Народ собирается на совещание, пора и Кате идти в зал.
По узенькой скрипучей лесенке она поднялась на сцену, заставленную старыми декорациями. Пахло олифой, пылью, чем-то нежилым, неуютным: задворками театра. Шарканье ног, голоса, скрип стульев – весь шум постепенно заполнявшегося народом зала здесь был слышен уже не приглушенно. Эту заднюю часть сцены от того места, где стоял длинный красный стол президиума, отделял лишь занавес.
Из-за косо стоящей фанерной колонны с облупившейся побелкой Катя неожиданно увидела около занавеса двух человек. Коренастый, крепко стоящий на расставленных ногах, секретарь обкома Курганов, заложив за спину руки, выжидательно снизу вверх смотрел на Мансурова. Павел Сергеевич, вытянувшийся, какой-то собранно-решительный, тоже в упор щупающим взглядом уставился на Курганова. По выражению его лица Катя поняла, что идет такой разговор, где свидетели нежелательны, и что ей в эту минуту просто неудобно проходить мимо, лучше переждать.
– Мне очень хотелось сказать вам несколько слов, – негромким, но четким голосом говорил Мансуров, – в последние дни никак не мог улучить время встретиться наедине.

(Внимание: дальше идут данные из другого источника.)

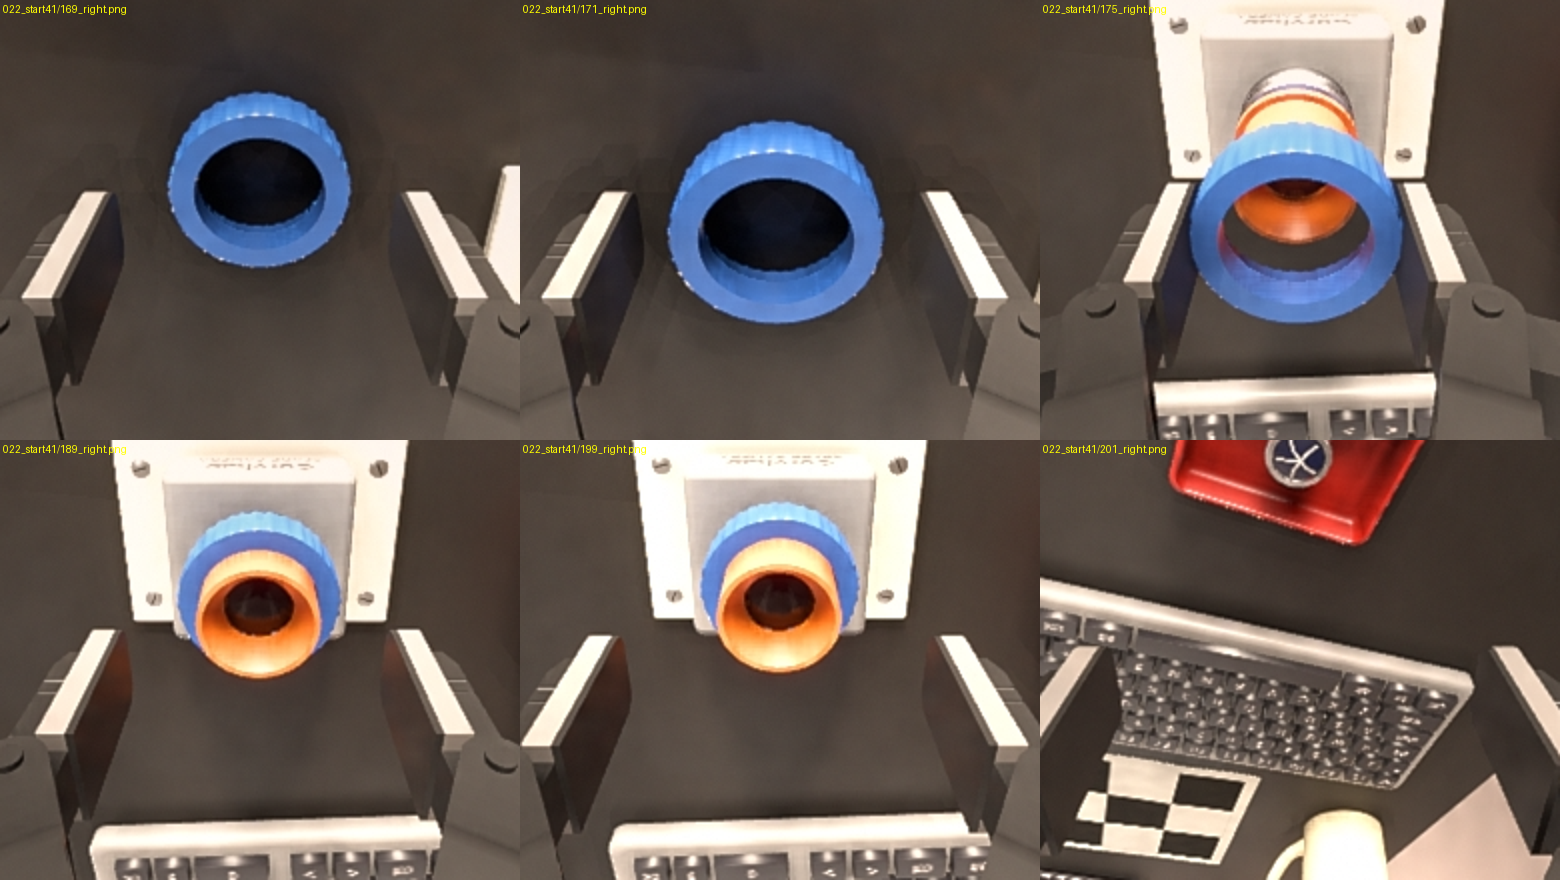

Кате было видно его похудевшее лицо, остро обозначившиеся скулы, глаза в усталых коричневых глазницах потеряли знакомую твердость, ищущим, щупающим взглядом они блуждали по Курганову. Какая-то пронзительная, нежная жалость залила Катину душу – страдает, никем не понятый, кроме нее, Кати, для всех чужой.
– А почему нам нельзя было говорить на людях? – возразил Курганов. И Катю покоробил его сухой, недружелюбный тон.
– Мне кажется, Алексей Владимирович, есть вещи, которые безрассудно выносить на широкое обсуждение, не поговорив о них заранее.
Курганов лишь поглядел с подчеркнутым вниманием на часы.
– Мне тяжело признаться, – продолжал Мансуров, – но приходится… Со всей откровенностью, с болью, Алексей Владимирович, говорю вам: да, я понял – Гмызин прав… Прав целиком…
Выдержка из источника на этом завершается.